May 20  I showed the collection to a number of colleagues. Professor Gillian Morriss-Kay (an embryologist). Dr Helen Skaer (a developmental biologist) and Dr Marco Lee (a clinician). They were all enthusiastic about the idea and they were all put off by the same things - by incidentals that they couldn't place, such as earrings or hairstyles. They commented very much on specific details like this. Perhaps because they were shy of commenting on the wider concept? They each focused on a few drawings that they liked, for aesthetic reasons, I think, or because they were familiar images. They seemed genuinely embarrassed by the boldness of other designs, such as the sperm strapped round the model's thigh with a symbolic coil of mitochondria. Helen and I drew the changing shapes of the developing heart. This kind of interaction is more demanding than I expected. I had thought that this part would be easy, that it would be a relief to be free from the exacting process of science, which is full of checking and refining, but in fact it is harder. If we are to get it right it has to be exact in both an artistic and scientific sense.

August 12  The most wonderful part of the day was seeing how Helen's sketched designs have translated into cloth. The black and red implantation dress is ready, all but the hem. It works so well as a dress. I am amazed.

August 16  Surprised and dismayed to learn from Helen that at times she feels she has lost touch with the design process and has been taking "visual dictation". With hindsight we should have spent longer at the early stages, building up Helen's confidence with the sequence of development and with the terminology. I think this is a problem with communicating science; it is believed to be a series of unquestionable facts and non-scientists are afraid to explore it. I had hoped to be a conduit through which she could gain access to a new world.

August 17  We have reached a real low. I sense Helen is emotionally and physically exhausted, but cannot give up now. I feel a parent-like responsibility for her in one mood and amazed by her in another. Helen's world is all about vulnerability, while science is less personal, buffered by objectivity and better experiments to come. Perhaps that's why I went into it; science is less painful and its substance more tangible. Maybe the project simply doesn't work because it is phoney, pretentious rubbish - or will it bridge a gap?

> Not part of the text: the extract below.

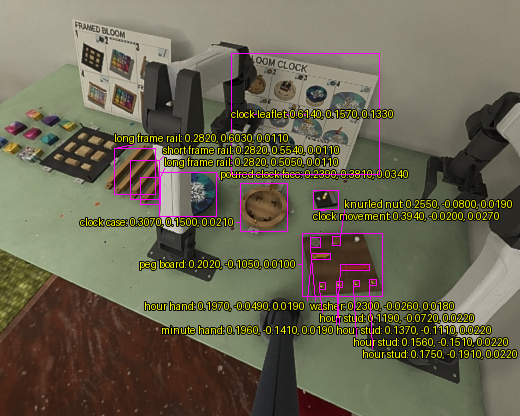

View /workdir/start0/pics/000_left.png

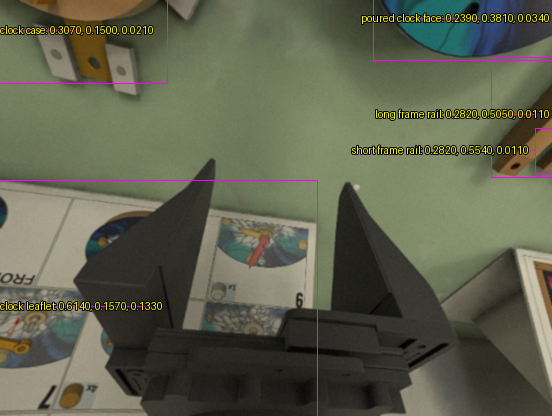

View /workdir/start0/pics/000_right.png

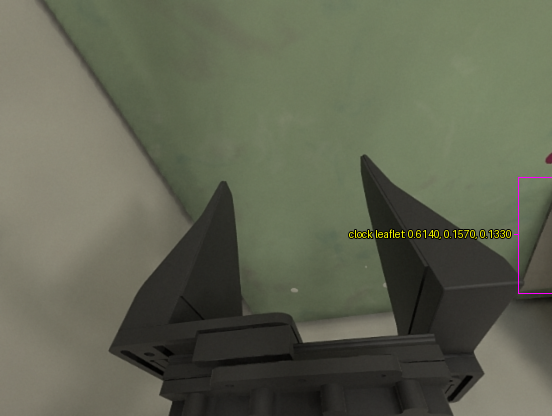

August 24  Helen has just faxed through the latest version of the heart development sequence. It looks fantastic. She has given the final heart form, sitting on its diaphragm, a set of tail feathers. The whole thing looks like a robin with a read breast. The feathers perfectly balance the rather monstrous heart in front. Helen has made the heart her own.

September 4  A smile from Helen as we part in the Tube beneath Baker Street quashes my anxieties. She has found so many ways of expressing herself through the project that it must surely work - at least in terms of fashion.

Helen’s Story

August 12  Kate came down to look at the collection's progress. She seemed interested in my work environment, and in a joint interview made her first-ever verbal observation of my little world. She seemed pleasantly surprised at the similarities between how a lab is run and a workroom. In the past I imagine that her perceptions of my professional life have been based on the image the fashion industry can't help but perpetuate - all glamour, kisses and hysterics. What she saw was that there is order, precision, trust, a shared vision and a lot of hard work.

September 11  A photo shoot, six months of experimentation come together. This is the first opportunity I have had to stand back and see the work as others might. It's a good time to consider whether you've pulled it off or not, as it's too late to do anything about it if you haven't. The model is so important. She can embody the first thought you had, with Lana, she began to look uncannily like my first sketches all those months ago. The shoot also marks the time when you have to let go, when the judgement and criticism starts on whether science and art, or in this case fashion, have anything valid to say to each other. I think we are still in the process of finding out: we haven't finished with each other yet.